Prospectus Supplement No. 1
 
Filed Pursuant to Rule 424(b)(3)
 
File No. 333-155280
 
OPTIMIZERX CORPORATION
407 Sixth Street
Rochester, MI 48307
(248) 651-6558

Prospectus Supplement No. 1
 
(to Final Prospectus dated February 12, 2009)
 
This Prospectus Supplement No. 1 supplements and amends the final prospectus dated February 12, 2009 (the “Final Prospectus”), relating to the sale from time to time of up to 2,230,000 shares of common stock by certain selling stockholders.
 
On April 6, 2009, we filed with the U.S. Securities and Exchange Commission the attached Form 8-K relating to the appointment of David Lester as our Director and Chief Executive Officer.
 
This Prospectus Supplement No. 1 should be read in conjunction with the Final Prospectus and is qualified by reference to the Final Prospectus except to the extent that the information in this Prospectus Supplement No. 1 supersedes the information contained in the Final Prospectus.
 
Our shares of common stock are quoted on the Pink Sheets and trade under the ticker symbol “OPRX.” On April 2, 2009, the last reported sale price of our common stock was $4.35 per share.
 
Investing in our common stock involves a high degree of risk. See “Risk Factors”
 
beginning on page 7 of the Final Prospectus dated February 12, 2009.
 
 
Neither the Securities and Exchange Commission nor any state securities commission has approved or disapproved of these securities or determined if this Prospectus Supplement No. 1 is truthful or complete. Any representation to the contrary is a criminal offense.
 
 
The date of this Prospectus Supplement No. 1 is April 6, 2009.
 

 
SECURITIES AND EXCHANGE COMMISSION
WASHINGTON, D.C.  20549
 
____________________
 
FORM 8-K
 
CURRENT REPORT
PURSUANT TO SECTION 13 OR 15(d) OF
THE SECURITIES EXCHANGE ACT OF 1934
 
Date of Report (Date of earliest event reported):  April 6, 2009
 
OptimizeRx Corporation
(Exact name of registrant as specified in its charter)
 
Nevada
000-53605
26-1265381
(State or other jurisdiction of incorporation)
(Commission File Number)
(I.R.S. Employer Identification No.)

407 Sixth Street, Rochester, MI
48307
(Address of principal executive offices)
(Zip Code)


Registrant’s telephone number, including area code:   248.651.6568

 
___________________________________________________
(Former name or former address, if changed since last report)
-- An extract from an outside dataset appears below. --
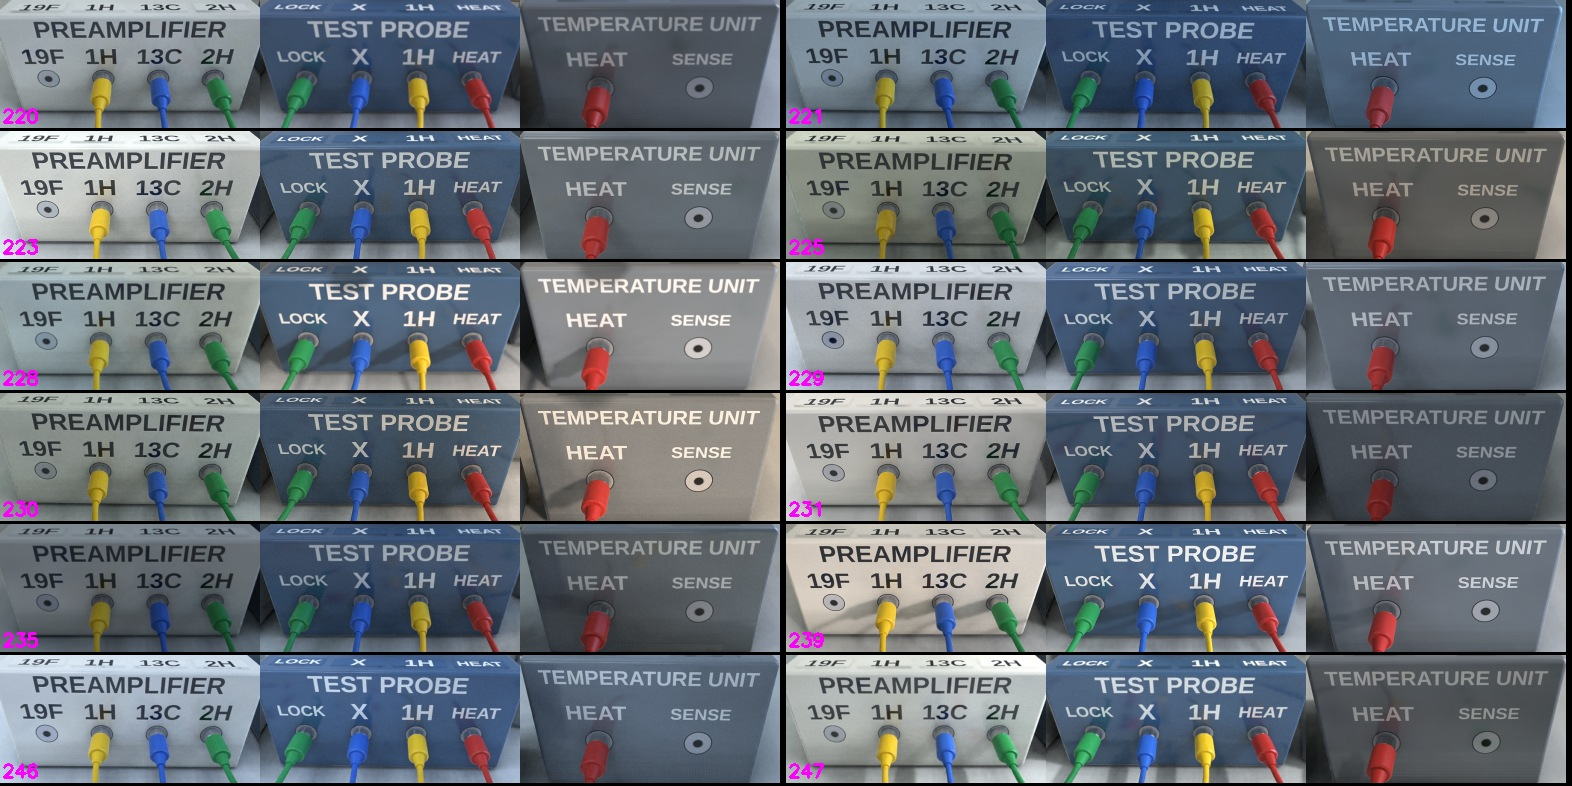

Check the appropriate box below if the Form 8-K filing is intended to simultaneously satisfy the filing obligation of the registrant under any of the following provisions:

[ ]
Written communications pursuant to Rule 425 under the Securities Act (17CFR 230.425)
   
[ ]
Soliciting material pursuant to Rule 14a-12 under the Exchange Act (17 CFR 240.14a-12)
   
[ ]
Pre-commencement communications pursuant to Rule 14d-2(b) under the Exchange Act (17 CFR 240.14d-2(b))
   
[ ]
Pre-commencement communications pursuant to Rule 13e-4(c) under the Exchange Act (17 CFR 240.13e-4(c))
 


SECTION 1 – Registrant’s Business and Operations

Item 1.01  Entry into a Material Definitive Agreement

The information provided in Item 5.02 concerning the entry into a material definitive agreement is incorporated by reference in this Item 1.01.

SECTION 5 – Corporate Governance and Management
 
Item 5.02  Departure of Directors or Principal Officers; Election of Directors; Appointment of Principal Officers

Effective April 6, 2009, Mr. David Harrell resigned in all capacities as an officer of our company.  On April 6, 2009, the board of directors appointed Mr. David Lester to act as our Chief Executive Officer and a member of our board of directors.

David Lester is a business veteran whom has accumulated over thirty years of executive experience in the areas of business, marketing, sales, operations, technology, and leadership.   Prior to accepting his new role with us, Mr. Lester held the title of Director, Consumer & Industrial Products Marketing for Deloitte LLP.  During his tenure at Deloitte, he established Deloitte as a leader through innovative programs and strategic partnerships.  Prior to Deloitte, he worked with Sun Microsystems as Director, Industry Strategy & Marketing, and Manufacturing Industries.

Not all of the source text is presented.